Sunday, December 26, 2010

December 26 Sermon (Christmas 1)

Most of our festivities are over for Christmas.
· We have opened our presents.
· We have had our feast.
· Our relatives have returned to their homes.
· Things quiet down and we begin to think about tonight’s snow and the festivities around New Years...

But the Gospel for today bids us stop and ponder the birth of Jesus anew, but not in what we have just celebrated. We have experienced both Matthew's and Luke's infancy narratives around Jesus and his birth.

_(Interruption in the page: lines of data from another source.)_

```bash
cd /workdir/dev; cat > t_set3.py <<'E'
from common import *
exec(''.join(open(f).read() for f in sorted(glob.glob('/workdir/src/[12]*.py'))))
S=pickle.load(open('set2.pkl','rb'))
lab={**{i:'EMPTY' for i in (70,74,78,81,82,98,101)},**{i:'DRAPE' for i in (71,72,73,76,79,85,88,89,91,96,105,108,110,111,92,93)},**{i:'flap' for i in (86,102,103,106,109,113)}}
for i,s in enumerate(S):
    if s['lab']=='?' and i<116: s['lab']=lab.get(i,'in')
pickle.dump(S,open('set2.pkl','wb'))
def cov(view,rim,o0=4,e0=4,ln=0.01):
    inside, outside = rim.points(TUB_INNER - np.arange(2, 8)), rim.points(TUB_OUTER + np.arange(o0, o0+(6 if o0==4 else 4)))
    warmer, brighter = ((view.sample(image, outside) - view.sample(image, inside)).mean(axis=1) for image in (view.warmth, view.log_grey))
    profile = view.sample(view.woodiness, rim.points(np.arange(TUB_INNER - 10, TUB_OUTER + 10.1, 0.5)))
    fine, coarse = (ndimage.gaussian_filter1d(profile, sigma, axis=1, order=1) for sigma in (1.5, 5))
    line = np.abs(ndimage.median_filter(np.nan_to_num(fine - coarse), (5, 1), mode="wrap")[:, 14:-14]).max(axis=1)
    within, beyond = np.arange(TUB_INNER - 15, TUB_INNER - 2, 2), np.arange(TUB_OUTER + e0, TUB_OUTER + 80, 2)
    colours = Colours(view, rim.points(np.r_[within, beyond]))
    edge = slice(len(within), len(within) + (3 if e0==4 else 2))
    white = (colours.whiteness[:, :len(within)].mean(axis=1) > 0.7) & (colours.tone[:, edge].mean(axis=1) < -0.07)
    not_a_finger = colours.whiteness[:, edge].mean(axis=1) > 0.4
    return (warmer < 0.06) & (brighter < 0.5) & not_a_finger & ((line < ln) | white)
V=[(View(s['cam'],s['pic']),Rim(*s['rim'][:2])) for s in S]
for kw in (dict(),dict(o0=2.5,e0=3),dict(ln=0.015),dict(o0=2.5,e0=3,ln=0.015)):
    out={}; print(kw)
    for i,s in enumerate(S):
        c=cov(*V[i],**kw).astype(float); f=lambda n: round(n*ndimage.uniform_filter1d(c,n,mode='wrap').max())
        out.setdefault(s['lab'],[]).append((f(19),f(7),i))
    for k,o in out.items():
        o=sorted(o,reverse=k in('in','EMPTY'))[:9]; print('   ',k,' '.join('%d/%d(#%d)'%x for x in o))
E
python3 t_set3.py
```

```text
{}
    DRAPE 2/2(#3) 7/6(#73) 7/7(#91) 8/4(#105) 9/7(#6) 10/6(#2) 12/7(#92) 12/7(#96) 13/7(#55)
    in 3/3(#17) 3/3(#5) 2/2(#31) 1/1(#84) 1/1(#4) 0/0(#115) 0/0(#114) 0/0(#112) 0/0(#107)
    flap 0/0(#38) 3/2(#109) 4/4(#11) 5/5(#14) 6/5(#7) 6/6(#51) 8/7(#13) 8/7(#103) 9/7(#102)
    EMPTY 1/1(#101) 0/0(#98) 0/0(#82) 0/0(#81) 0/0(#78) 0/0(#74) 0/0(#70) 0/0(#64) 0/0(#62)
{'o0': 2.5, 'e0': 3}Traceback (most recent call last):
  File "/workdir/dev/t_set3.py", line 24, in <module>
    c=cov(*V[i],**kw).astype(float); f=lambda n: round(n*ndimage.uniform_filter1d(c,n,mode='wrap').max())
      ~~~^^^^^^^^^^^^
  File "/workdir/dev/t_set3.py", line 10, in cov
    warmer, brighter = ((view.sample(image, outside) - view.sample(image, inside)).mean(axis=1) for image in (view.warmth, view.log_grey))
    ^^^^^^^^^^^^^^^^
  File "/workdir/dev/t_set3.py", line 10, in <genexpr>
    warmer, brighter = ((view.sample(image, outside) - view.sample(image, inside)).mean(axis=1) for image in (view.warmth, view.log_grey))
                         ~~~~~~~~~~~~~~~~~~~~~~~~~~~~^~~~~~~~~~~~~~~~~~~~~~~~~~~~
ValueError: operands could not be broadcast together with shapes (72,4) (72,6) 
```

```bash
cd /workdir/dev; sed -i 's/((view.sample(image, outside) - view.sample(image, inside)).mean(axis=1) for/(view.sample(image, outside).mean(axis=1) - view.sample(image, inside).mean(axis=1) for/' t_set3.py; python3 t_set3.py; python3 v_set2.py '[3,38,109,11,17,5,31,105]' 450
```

But today, John's Gospel makes us consider a more cosmic and mystical side of the birth and life of Jesus. It reminds me of the revelation that the Grinch experiences after he has taken all of the presents and decorations and food from the Whos of Who-ville. They wake-up on Christmas morning and begin to sing their song; the Grinch is puzzled until he realizes that Christmas doesn't come from a store, that maybe Christmas means a little bit more. John's Gospel gets us to see that Christmas means much, much more.
"In the beginning was the Word, and the Word was with God and the Word was God. He was in the beginning with God."
In the beginning, words reminiscent of Genesis, the beginning of the Bible, the beginning of our Story: The Word was with God and the Word was God. The Word, in Greek “Logos,” which also means Wisdom, The Word is both distinct from God and yet synonymous with God. The Word becomes God Incarnate, enfleshed in Jesus, both Human and Divine. Jesus has that connection with God we all long for (because he is close to the Father's heart). The Son of God, the Word, was with God from the beginning of time and helped create all there is. Jesus is the hinge that connects our creation and our redemption.
“What has come into being in him was life, and the life was the light of all people.”
That light brought rich Wise Men and poor Shepherds to the manger to glorify and praise God. It was the light in the midst of the darkness in the world. It brought grace upon grace. In the darkness, Jesus was not accepted by his own (The Gospel continues). . .but for those who did accept him, he gave power to become Children of God.
"And the Word became flesh and lived among us, and we have seen his glory, the glory as of a father's only son, full of grace and truth."
The word became flesh and was born for us and another pageant story comes to mind…
It was time for the annual Nativity pageant put on by the children of the church. The manger was located in front of the altar steps. Mary was there in a blue mantel and Joseph in a cotton beard. The wise men were there with a handful of shepherds, and of course, in the midst of them all was the Christ Child, lying on the straw.

The nativity story was read by the pastor with carols sung at the appropriate places, and all went like clockwork until it came time for the arrival of the angels - a "heavenly host" of the children of the congregation dressed in white and scattered throughout the pews with their parents. At the right moment the angels were supposed to come forward and gather around the manger to sing, "Glory to God in the highest" and that is just what they did - except there were so many angels that there was a fair amount of crowding and jockeying for position.

One angel, about nine years old who was smaller than most of the other angels, ended up so far out on the fringes of things that not even by craning her neck and standing on tiptoe could she see what was going on. "Glory to God in the highest" they all sang on cue, and then in the momentary pause that followed, the small girl electrified the entire church by crying out in a voice shrill with irritation and frustration and enormous sadness at having her view blocked, "Let Jesus show!"

The wise pastor decided to end the pageant right there. "Let Jesus show!" the child-angel had cried out, and while the congregation sat in stunned silence, the good father offered a quick final prayer and blessing, and everybody filed out of church with those unforgettable words ringing in their ears. [From Secrets in the Dark: A Life in Sermons by Frederick Buechner.]
Indeed, God let it show on that first Christmas Day when the word became flesh and dwelt among us. But now it is up to us, to let it show, to help bring the meaning and gift of Christmas from here, to wherever we find ourselves. A lovely quote online put it this way:
“Christmas is not as much about opening our presents as opening our hearts.” (Janice Maeditere)
Today, let us open our hearts for Christ is born for us, the Word has become flesh and dwelt among us, and that open heart can lead us to do what Christ asks us to do today and always, to love one another. Amen.